De acordo com dados citados pela revista, a Sociedade Internacional de Cirurgia Plástica situa o país em primeiro no ranking da correção de imperfeições nos lábios vaginais, com 16% de todas as intervenções realizadas. A revista referiu-se ao dilema de ter uma genitália que atenda a requisitos de padronização estética como “questões vaginais existenciais” (!).
O ginecologista Paulo Guimarães, especialista em ‘design vaginal’, afirma realizar 15 cirurgias ‘íntimas’ por mês. Já o cirurgião plástico Marcelo Wulkan, autor de trabalhos sobre a redução de lábios genitais publicados em revistas científicas internacionais, diz fazer cem intervenções destas por ano. Guimarães informa que nos EUA, as mulheres querem uma vagina pequena, cor de rosa. “Já as brasileiras preferem no mesmo tom da pele das mãos, com lábios de 1 cm a 1,5 cm.”
Opiniões citadas na reportagem da Glamour: “É culpa dos filmes pornôs, que ditam o padrão estético vaginal assim como os desfiles de moda ditam o padrão visual corporal”, declarou um produtor de filmes que optou pelo anonimato. A psicanalista Regina Navarro Lins monta uma teoria a respeito: “Mais uma vez, são as mulheres querendo se ajustar ao que elas supõem que os querem.
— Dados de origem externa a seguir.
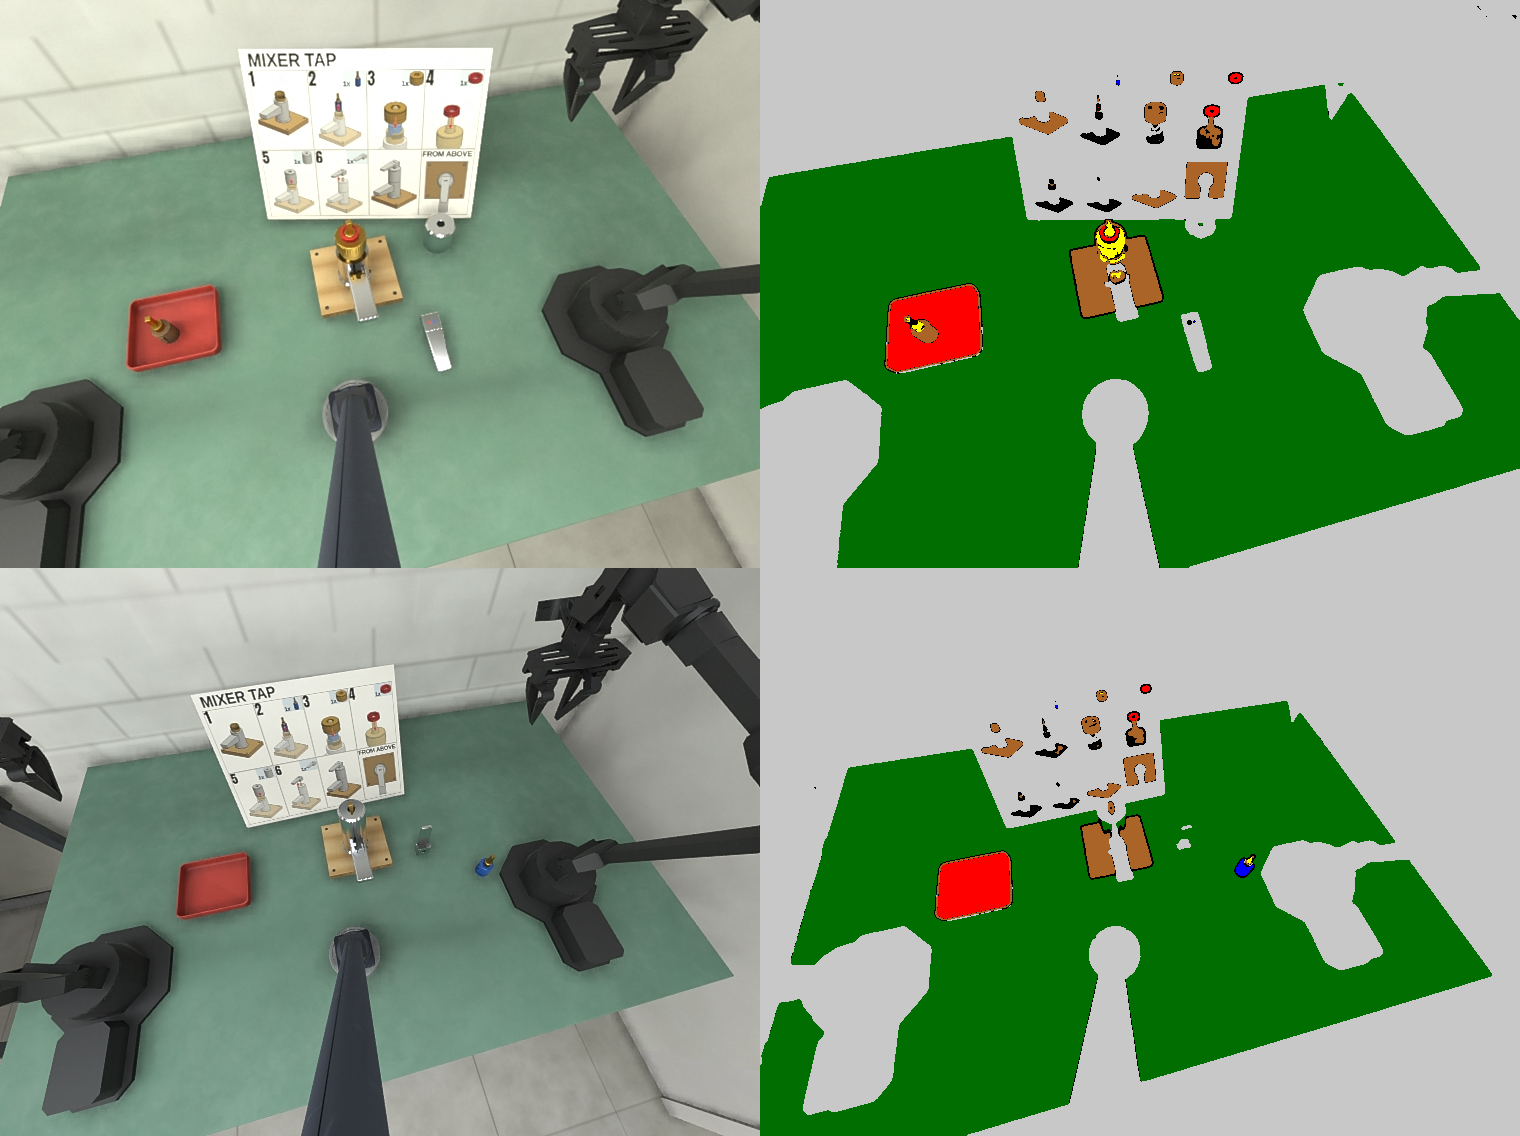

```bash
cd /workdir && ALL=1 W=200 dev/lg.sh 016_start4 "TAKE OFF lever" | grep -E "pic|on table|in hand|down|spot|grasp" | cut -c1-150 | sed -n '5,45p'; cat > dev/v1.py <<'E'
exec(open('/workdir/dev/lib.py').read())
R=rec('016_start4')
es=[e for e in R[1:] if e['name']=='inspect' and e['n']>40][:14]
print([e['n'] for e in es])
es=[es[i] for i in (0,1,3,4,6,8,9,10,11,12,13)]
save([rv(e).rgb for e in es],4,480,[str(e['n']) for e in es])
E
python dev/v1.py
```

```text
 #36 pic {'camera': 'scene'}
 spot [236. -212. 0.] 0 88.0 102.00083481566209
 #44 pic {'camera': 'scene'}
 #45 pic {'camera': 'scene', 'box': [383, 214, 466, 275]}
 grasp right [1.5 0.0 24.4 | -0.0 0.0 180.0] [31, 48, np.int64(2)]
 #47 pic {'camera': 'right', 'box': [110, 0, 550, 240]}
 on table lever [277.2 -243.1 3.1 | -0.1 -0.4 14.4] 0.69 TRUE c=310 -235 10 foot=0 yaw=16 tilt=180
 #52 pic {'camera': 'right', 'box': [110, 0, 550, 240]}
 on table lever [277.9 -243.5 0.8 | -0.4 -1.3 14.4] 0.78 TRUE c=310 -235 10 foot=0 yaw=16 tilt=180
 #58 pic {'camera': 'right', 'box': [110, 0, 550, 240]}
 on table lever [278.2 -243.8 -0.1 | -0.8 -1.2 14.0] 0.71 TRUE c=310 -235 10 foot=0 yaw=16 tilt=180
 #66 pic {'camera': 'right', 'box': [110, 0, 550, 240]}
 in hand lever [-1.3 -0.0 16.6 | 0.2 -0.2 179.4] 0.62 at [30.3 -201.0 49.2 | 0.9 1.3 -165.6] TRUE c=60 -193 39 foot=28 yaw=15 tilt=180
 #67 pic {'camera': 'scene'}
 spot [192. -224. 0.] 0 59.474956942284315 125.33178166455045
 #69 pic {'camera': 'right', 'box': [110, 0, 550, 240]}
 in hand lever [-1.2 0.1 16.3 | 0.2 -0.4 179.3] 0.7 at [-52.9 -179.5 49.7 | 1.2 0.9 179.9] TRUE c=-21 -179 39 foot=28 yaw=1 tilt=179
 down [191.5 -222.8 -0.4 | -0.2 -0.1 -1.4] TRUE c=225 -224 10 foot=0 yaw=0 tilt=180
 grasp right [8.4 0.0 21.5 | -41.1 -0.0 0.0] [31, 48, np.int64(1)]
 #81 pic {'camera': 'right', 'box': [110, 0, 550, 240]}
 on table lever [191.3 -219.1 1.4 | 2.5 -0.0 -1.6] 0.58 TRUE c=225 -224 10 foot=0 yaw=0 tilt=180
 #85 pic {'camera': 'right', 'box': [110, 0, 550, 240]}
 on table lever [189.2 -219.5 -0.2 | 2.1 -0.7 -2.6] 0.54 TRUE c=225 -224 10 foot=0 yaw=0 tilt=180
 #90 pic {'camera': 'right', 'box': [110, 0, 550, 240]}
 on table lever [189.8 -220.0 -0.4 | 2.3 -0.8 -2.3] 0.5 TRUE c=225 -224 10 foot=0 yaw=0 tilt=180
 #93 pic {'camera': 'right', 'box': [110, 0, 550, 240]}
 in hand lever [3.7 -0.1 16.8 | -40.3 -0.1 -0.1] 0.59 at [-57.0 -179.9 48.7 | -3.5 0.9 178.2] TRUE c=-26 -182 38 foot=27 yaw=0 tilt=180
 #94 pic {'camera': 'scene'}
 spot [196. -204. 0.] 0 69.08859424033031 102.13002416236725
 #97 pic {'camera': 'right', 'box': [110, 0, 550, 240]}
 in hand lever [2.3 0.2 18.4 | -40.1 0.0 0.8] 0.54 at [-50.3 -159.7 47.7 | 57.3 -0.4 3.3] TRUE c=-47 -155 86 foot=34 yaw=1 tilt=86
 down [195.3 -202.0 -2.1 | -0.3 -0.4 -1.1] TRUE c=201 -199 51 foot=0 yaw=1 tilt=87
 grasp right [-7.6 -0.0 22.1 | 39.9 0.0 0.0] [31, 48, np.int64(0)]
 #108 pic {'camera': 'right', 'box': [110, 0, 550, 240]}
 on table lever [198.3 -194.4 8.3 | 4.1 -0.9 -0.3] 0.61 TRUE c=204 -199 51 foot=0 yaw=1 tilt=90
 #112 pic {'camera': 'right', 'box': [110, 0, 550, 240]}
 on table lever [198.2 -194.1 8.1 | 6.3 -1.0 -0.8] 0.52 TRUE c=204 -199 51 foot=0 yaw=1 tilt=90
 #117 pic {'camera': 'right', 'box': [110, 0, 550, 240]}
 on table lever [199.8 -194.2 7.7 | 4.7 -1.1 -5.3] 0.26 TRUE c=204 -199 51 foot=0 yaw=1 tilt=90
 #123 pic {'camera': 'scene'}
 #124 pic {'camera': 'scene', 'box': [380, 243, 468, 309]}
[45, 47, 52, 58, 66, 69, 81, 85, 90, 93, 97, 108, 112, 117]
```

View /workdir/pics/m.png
Não é diferente do que faziam as gueixas, que espremiam os pés em sapatos minúsculos para ficarem atraentes aos olhos masculinos”.
Em livro clássico sobre o tema (A Dominação Masculina), o filósofo francês Pierre Bourdieu afirma que o corpo é o lugar onde se inscrevem as disputas pelo poder, é nele que o nosso capital cultural está inscrito, é ele a nossa primeira forma de identificação desde que nascemos – somos homens ou mulheres. Assim, o nosso sexo define se seremos dominados ou dominadores. O corpo é a materialização da dominação, é o “locus” do exercício do poder por excelência.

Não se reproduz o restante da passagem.